Overall, the recovery from lockdown is seeing beer struggle to regain its former dominance, with younger drinkers in particular skipping long drinks altogether and going straight to spirits and cocktails when they head back out to pubs and bars.

But break it down, and what is euphemistically referred to as ‘world lager’ is outperforming everything else, including gin.

Within ‘world lager’ (where else would it come from: the moon?) the bit of the world that’s setting the pace is the Mediterranean. It doesn’t matter that Spain and Italy have no beer-brewing heritage – ever since Peroni repositioned itself as a fashion brand, this is where lager drinkers want their beers to come from. Carlsberg dusted off San Miguel to counter Peroni, and Heineken did likewise with Moretti. But Molson Coors didn’t have a brand that could compete in this warm, sparkling, gastronomic space. So it invented one.

Madrí is priced at a premium, but below Peroni. At 4.6% abv it’s not too weak and not too strong. It’s not as flavourful as craft, but more so than mainstream lagers. Struggling pubs have been given all sorts of incentives to stock it. And when it appeared on the bar, drinkers who were happy to get out of the house but still couldn’t get a flight to Spain or Italy closed their eyes and drank Madrí instead.

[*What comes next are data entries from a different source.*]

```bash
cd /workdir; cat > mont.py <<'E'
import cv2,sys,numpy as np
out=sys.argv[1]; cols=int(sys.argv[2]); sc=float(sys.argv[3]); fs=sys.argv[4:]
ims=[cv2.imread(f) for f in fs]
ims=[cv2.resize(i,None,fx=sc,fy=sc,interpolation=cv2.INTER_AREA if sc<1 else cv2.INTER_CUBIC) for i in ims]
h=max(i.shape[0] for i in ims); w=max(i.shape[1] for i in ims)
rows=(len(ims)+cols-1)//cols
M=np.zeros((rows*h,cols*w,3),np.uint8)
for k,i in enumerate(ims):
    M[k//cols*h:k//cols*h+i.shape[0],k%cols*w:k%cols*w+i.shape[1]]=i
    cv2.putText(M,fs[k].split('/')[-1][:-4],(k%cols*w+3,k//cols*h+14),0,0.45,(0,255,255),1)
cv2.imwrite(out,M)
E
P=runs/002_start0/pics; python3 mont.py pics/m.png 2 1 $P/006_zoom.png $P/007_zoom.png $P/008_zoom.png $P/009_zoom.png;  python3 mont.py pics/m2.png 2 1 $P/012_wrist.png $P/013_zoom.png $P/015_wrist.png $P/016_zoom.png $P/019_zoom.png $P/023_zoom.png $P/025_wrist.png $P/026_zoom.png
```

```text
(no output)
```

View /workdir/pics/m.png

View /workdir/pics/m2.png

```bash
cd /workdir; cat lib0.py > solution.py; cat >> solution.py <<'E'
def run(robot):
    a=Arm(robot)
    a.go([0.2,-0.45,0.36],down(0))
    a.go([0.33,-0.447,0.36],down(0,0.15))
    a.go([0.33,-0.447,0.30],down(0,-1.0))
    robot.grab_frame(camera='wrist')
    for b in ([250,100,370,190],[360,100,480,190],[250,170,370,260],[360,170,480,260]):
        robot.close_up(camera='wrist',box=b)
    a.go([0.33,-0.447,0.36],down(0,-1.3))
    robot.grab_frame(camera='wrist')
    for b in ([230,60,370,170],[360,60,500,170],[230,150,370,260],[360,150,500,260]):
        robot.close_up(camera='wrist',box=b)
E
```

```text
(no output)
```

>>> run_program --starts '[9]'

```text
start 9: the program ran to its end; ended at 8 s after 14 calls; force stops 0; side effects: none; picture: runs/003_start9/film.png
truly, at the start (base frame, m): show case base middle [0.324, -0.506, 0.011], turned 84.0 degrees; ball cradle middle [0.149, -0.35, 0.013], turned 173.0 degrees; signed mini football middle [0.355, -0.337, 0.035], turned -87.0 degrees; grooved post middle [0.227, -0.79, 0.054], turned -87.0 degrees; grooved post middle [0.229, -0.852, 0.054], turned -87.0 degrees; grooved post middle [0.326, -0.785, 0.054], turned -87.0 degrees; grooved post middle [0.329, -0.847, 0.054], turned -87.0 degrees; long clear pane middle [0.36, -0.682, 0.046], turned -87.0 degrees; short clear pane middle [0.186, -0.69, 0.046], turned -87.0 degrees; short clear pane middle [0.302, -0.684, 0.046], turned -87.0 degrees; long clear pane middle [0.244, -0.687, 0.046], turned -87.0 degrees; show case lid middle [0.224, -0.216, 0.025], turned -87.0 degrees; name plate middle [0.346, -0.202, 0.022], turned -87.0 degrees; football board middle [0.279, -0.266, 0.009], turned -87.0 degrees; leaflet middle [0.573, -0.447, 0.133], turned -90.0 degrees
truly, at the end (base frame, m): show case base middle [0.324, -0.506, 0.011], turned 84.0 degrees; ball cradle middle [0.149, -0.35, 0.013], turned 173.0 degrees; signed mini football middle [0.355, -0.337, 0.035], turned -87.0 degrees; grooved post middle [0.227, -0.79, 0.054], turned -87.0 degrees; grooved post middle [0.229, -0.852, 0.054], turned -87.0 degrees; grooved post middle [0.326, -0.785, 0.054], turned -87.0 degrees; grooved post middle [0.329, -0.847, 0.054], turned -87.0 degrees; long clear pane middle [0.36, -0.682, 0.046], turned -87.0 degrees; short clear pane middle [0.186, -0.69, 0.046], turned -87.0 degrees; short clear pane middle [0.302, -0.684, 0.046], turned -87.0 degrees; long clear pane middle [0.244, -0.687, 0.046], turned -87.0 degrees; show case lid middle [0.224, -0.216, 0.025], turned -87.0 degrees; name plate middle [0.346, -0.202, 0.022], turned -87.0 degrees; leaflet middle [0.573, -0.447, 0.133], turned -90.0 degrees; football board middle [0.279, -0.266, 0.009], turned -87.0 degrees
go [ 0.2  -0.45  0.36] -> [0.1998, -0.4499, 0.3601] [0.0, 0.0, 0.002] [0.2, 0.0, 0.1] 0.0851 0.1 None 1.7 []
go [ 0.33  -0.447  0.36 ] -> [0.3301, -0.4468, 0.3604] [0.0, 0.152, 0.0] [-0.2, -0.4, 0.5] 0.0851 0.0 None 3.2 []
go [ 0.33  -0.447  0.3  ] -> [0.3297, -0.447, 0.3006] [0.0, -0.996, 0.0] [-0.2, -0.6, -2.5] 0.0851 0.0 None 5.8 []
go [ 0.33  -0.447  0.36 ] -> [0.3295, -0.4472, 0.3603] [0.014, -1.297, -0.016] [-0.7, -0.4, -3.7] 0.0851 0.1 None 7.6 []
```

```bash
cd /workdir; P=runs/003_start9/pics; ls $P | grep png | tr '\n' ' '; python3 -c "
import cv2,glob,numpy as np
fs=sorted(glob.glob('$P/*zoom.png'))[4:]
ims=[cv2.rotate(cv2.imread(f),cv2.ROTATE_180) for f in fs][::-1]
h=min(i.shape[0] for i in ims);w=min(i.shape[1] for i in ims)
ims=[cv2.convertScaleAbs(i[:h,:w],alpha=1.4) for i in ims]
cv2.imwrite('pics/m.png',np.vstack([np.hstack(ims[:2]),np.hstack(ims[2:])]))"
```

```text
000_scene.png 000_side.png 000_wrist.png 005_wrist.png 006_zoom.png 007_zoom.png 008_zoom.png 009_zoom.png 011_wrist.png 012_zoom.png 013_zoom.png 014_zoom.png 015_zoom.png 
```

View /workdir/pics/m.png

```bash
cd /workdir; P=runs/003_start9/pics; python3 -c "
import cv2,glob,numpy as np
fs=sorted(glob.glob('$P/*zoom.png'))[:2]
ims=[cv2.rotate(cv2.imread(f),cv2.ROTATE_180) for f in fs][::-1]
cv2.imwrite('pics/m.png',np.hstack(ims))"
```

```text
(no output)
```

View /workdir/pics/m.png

Any launch as successful as this requires both skill and luck, and Madrí seems to have enjoyed large amounts of both. Its success forces us to ask a big question of drinks marketing more generally. For decades, drinkers have been telling us they’re looking for authenticity. For stories. That premiumness means something beyond mere marketing hype. Has Madrí just proven that this is all bollocks?

Sure, not many of its drinkers are fully aware that it’s a fake. But my hunch is that, when they find out, they won’t really care. Maybe it’s time once again to ask if the stories we tell ourselves in the drinks world really matter.